If you squint a bit, get a touch metaphorical, you could say we’re at already at war, that we have been, and you can point to events and facts like the ones in this essay as evidence. But then you have to also say that we’ve been at war since at least the cultural revolution of the late 60s. You have to tell an alternate history of the postmodern era, one in which the belligerents of that war fought a successful campaign that began with marches and bombings and ended in professorships and board rooms — a long, mostly cold war, a sort of slow-motion permanent revolution. In this frame, the summer of 2020 parallels the summer of 1968, two scenes in the same long film, a simmering 60 year conflict that only occasionally spilled over into widespread violence since the decade of unrest that birthed it. I think this frame has merit as a tool for understanding the present day.
But it has its limitations. Not every election can be the most important of our lives. Not every contest is existential. And no war truly drags on for six decades, at least not without becoming a new war along the way.
And if this is a war, it’s a pretty genteel one at the moment. Recalling Days of Rage again:
“People have completely forgotten that in 1972 we had over nineteen hundred domestic bombings in the United States.” — Max Noel, FBI (ret.)
There’s much ruin in a nation. As bad as things may seem today, we have a long, long way to fall.









You said a lot better my thoughts about that recent ACX piece about fascism and violence. You can't just call something Literal Fascism and then say "that doesn't mean it's time for violence". As Tom Holland has noted, Hitler has replaced literal Satan as the manifestation of evil in the Western mind; fascism has thus become a word for unalloyed evil that cannot be reasoned with or accommodated. To invoke it *should* cause violence, as you say.

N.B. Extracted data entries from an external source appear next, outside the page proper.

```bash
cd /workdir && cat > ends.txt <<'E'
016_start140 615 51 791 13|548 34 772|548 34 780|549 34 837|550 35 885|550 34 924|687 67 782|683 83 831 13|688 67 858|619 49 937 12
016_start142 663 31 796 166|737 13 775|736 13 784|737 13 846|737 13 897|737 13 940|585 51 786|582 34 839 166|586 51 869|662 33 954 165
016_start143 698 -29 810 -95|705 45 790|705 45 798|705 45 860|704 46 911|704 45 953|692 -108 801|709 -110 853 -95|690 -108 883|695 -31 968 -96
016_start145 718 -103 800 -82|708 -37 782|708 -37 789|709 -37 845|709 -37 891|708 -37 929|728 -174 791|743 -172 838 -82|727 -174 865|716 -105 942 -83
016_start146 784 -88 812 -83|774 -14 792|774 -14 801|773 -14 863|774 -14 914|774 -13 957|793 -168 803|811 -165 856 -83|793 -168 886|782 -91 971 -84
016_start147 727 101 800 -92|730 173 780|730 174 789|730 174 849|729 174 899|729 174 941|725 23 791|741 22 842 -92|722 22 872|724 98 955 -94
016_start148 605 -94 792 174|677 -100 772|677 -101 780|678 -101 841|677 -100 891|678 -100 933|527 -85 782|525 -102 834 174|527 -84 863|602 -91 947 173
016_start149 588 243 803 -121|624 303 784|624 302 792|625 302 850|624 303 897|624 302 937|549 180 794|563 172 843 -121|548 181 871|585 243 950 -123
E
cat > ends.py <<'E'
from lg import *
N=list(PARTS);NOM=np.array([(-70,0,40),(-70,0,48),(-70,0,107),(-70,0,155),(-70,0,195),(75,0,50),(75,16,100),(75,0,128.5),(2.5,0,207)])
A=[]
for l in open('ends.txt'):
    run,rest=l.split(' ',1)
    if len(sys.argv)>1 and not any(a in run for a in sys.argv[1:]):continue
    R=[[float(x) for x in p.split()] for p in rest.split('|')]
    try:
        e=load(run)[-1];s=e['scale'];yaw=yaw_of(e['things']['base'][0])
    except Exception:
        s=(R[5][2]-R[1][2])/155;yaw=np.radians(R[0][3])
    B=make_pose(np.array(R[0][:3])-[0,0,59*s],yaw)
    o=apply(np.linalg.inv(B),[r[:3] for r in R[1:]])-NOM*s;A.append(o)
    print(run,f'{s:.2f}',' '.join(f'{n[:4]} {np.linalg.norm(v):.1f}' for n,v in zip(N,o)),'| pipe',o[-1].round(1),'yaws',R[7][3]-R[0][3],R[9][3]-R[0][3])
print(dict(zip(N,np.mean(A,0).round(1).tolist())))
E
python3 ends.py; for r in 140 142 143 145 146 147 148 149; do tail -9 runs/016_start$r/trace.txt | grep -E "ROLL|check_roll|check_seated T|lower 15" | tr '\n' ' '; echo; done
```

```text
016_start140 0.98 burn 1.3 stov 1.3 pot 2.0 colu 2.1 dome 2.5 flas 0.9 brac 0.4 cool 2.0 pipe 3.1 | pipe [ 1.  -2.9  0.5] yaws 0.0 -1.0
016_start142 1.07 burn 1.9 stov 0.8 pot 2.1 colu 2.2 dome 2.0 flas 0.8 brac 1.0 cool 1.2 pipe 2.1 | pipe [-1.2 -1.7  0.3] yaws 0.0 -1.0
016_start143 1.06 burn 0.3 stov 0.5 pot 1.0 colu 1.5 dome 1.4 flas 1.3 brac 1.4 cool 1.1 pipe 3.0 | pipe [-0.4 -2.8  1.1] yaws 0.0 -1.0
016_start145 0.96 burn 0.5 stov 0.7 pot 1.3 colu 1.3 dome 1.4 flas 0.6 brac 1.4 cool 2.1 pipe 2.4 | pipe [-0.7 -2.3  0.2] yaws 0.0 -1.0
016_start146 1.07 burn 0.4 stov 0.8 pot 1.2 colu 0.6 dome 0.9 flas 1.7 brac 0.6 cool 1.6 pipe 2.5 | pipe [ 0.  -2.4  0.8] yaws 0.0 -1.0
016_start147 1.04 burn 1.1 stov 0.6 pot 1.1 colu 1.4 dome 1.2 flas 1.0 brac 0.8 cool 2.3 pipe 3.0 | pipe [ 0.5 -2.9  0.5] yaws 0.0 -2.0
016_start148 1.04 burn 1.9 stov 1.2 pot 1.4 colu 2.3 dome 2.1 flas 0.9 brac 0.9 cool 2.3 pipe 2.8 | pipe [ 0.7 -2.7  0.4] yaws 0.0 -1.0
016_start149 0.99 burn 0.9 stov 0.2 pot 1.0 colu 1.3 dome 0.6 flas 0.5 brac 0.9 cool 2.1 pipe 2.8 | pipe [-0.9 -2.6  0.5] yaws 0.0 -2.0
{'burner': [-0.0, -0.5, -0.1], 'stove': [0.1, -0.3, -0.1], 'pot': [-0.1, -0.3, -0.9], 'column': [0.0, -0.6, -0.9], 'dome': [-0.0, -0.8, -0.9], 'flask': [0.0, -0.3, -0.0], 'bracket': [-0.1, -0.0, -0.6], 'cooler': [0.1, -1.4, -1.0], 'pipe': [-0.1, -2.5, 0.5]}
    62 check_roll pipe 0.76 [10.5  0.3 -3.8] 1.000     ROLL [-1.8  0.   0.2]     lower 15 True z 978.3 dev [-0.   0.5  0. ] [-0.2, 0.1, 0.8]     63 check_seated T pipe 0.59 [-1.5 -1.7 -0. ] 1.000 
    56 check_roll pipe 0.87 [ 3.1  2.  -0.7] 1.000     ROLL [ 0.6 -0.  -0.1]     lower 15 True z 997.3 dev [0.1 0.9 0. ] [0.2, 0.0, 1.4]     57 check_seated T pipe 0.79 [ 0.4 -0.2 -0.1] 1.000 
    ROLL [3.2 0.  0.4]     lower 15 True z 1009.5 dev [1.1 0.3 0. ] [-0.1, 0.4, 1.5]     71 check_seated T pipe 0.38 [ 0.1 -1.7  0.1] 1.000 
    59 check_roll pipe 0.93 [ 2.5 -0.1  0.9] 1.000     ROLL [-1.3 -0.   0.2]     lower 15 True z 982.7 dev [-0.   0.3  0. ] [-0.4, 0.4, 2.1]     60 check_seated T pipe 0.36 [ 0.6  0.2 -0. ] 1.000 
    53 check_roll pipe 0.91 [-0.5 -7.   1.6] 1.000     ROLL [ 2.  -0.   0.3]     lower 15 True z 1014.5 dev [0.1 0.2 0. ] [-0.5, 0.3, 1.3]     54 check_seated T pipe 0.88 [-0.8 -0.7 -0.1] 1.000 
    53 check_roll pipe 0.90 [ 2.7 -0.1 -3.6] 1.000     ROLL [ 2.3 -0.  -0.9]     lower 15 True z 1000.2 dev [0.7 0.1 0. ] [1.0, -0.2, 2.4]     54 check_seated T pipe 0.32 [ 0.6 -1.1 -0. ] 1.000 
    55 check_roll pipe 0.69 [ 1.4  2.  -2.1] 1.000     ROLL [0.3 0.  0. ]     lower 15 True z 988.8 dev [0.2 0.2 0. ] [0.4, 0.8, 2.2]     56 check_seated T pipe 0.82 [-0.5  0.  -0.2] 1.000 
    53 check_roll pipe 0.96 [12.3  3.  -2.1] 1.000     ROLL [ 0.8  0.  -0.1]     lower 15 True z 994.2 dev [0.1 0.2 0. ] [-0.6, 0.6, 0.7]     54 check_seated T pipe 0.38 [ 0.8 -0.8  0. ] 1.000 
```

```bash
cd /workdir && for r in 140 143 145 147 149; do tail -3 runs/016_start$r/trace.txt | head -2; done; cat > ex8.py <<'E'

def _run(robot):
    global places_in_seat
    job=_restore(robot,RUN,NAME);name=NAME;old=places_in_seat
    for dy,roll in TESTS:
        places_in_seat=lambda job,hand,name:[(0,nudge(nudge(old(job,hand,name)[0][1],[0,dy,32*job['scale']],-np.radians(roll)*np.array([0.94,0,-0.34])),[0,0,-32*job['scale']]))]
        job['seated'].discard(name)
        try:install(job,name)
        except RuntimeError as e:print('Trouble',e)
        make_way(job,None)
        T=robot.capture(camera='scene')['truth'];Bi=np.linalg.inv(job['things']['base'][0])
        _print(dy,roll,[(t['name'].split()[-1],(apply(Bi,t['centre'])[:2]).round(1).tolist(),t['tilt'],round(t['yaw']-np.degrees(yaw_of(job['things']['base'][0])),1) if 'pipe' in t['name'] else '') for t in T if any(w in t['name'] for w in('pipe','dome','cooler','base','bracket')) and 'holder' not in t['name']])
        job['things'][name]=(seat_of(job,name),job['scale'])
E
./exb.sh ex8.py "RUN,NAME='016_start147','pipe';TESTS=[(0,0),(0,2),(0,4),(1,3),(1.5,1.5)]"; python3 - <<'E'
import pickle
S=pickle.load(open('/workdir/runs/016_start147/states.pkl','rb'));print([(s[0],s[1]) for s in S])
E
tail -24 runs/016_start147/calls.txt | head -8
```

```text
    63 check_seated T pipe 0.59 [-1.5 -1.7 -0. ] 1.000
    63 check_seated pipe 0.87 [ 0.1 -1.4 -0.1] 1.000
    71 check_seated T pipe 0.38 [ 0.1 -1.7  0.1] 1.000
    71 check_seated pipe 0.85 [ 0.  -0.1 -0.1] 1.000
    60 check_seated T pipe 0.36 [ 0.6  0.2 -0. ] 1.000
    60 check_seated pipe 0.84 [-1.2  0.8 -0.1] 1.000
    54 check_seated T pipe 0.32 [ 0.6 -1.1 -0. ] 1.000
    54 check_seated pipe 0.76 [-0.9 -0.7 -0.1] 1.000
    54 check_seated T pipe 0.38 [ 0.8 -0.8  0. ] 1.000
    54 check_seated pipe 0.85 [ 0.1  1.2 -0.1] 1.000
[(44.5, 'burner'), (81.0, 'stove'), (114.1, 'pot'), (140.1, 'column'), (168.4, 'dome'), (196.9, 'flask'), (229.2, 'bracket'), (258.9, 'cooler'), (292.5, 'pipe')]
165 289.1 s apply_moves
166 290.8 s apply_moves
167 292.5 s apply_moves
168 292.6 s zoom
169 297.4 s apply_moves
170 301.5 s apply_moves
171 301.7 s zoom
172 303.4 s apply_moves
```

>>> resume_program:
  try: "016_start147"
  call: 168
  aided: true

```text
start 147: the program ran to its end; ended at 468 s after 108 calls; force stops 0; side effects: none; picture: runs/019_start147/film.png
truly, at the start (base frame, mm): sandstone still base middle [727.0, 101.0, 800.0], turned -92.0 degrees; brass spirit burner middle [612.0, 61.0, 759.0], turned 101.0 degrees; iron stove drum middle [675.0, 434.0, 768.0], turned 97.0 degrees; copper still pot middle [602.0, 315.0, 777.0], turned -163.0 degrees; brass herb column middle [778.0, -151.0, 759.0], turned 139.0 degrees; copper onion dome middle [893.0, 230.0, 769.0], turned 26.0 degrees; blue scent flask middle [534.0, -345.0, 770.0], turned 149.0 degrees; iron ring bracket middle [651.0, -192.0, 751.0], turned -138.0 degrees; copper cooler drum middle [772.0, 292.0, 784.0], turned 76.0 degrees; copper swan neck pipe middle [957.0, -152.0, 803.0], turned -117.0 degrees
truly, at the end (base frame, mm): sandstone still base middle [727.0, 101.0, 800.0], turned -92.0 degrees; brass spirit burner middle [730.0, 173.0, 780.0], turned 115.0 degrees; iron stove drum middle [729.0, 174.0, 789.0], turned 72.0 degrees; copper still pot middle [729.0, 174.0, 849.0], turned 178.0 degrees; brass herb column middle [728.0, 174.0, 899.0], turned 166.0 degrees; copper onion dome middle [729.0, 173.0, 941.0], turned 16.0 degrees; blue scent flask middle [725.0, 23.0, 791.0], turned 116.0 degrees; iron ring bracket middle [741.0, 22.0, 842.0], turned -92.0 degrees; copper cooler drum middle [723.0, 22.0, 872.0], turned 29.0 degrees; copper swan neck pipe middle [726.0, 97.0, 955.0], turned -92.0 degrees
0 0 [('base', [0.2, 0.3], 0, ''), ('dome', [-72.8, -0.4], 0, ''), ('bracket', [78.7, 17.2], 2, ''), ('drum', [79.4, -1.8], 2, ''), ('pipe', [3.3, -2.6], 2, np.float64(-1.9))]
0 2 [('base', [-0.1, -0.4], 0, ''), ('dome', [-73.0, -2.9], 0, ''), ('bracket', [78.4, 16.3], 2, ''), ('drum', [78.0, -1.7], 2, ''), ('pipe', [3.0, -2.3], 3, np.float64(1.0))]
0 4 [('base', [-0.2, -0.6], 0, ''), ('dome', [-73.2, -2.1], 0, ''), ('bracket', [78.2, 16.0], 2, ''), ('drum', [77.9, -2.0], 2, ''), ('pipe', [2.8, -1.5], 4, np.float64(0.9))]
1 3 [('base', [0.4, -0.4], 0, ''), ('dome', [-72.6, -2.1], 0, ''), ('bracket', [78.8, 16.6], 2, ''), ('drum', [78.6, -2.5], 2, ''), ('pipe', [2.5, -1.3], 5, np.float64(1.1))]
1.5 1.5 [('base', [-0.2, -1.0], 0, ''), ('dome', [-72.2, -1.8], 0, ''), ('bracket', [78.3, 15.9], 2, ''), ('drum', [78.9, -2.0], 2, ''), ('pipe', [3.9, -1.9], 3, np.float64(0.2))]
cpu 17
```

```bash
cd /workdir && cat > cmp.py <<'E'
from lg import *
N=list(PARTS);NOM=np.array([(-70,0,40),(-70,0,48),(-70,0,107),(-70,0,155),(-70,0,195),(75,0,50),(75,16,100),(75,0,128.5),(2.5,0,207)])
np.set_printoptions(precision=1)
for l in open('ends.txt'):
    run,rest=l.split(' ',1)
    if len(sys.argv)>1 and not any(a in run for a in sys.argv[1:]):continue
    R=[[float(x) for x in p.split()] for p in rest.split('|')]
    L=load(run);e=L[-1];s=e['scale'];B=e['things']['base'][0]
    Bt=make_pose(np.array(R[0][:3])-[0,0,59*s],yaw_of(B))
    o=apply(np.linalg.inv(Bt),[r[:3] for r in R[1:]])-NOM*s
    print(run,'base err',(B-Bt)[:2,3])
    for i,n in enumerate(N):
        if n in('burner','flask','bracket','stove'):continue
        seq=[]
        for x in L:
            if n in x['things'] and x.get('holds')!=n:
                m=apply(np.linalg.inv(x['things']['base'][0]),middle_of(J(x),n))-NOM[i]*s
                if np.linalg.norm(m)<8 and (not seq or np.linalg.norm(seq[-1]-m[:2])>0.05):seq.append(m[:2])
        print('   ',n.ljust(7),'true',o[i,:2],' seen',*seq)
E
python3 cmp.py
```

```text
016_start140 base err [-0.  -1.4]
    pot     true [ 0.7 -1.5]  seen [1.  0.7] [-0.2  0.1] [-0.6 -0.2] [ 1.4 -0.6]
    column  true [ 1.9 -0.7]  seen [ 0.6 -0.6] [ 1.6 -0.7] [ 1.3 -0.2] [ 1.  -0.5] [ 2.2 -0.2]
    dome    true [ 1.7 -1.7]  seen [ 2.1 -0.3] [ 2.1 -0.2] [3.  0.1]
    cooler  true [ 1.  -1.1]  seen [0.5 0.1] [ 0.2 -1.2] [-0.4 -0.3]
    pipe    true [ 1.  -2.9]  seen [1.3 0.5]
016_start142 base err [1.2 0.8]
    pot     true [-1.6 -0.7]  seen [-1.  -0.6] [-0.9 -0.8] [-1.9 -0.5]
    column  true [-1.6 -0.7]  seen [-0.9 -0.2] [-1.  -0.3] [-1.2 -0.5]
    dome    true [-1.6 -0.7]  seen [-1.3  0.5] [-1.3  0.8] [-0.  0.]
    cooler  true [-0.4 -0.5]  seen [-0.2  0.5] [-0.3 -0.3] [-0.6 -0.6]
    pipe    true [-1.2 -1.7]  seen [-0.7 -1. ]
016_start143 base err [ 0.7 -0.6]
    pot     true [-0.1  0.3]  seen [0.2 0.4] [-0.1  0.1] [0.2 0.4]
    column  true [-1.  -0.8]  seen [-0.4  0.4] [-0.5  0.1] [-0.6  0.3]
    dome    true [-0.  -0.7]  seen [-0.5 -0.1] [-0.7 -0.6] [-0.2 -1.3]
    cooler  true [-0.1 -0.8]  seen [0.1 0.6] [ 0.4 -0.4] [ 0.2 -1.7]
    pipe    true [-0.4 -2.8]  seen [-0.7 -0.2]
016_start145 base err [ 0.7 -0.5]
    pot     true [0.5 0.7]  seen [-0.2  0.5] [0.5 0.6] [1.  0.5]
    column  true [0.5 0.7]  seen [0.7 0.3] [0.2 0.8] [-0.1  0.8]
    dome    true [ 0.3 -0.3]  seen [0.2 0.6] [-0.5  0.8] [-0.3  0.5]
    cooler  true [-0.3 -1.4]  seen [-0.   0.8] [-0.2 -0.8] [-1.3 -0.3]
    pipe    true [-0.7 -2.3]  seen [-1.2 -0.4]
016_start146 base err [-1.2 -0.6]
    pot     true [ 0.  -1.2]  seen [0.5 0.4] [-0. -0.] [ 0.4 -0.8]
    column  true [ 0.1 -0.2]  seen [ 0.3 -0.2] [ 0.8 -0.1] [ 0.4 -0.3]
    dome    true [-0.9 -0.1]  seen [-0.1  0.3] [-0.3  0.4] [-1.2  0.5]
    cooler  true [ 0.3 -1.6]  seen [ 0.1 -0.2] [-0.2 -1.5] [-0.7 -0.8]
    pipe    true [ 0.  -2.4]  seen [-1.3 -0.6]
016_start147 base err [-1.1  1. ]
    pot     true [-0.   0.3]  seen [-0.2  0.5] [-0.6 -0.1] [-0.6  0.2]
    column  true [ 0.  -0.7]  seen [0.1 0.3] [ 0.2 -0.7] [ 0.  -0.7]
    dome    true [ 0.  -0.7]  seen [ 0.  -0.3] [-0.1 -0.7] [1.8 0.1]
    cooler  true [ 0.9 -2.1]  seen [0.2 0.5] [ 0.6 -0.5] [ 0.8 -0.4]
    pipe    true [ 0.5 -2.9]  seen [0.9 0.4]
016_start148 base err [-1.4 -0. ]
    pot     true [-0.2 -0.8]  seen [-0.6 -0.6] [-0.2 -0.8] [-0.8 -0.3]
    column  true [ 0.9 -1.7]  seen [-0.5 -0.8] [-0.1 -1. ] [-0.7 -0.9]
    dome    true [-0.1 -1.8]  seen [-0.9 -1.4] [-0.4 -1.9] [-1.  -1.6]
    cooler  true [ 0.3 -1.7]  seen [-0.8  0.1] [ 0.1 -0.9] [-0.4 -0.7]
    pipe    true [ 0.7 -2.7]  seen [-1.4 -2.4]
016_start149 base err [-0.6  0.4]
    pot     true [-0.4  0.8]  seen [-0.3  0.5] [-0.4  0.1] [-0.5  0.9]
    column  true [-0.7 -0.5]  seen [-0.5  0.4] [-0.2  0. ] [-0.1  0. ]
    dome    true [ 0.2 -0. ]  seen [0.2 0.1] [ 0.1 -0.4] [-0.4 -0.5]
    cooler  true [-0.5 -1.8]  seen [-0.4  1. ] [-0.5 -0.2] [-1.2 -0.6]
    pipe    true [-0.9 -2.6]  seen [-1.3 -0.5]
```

I do agree that a lot of this is kayfabe in that most of the people fantasizing about violence a) have never done anything violent, so they have no real concept of it other than movies and b) really don't think through the implications of launching violence (as a fun game, see how long it takes you to find where Nicholas Decker's parent's live. Decker clearly hasn't worked through what happens when someone actually carries out his Substack missives. You can echo this on the right with legendary Gruntpa post from Twitter). The UMC who are very online who love to chat like this don't actually appreciate violence, it's no more real to them than sex is real to virgin watching pr0n. They think it's going to be drone strikes on trailer trash, not 3%er/JBGC groups dragging them out of bed to put a bullet in their head in their own front yard in the middle of the night.
Can we, like, make a treaty with leftists? (Or drugs, or poverty?)
Using the word "war" is a bid for attention.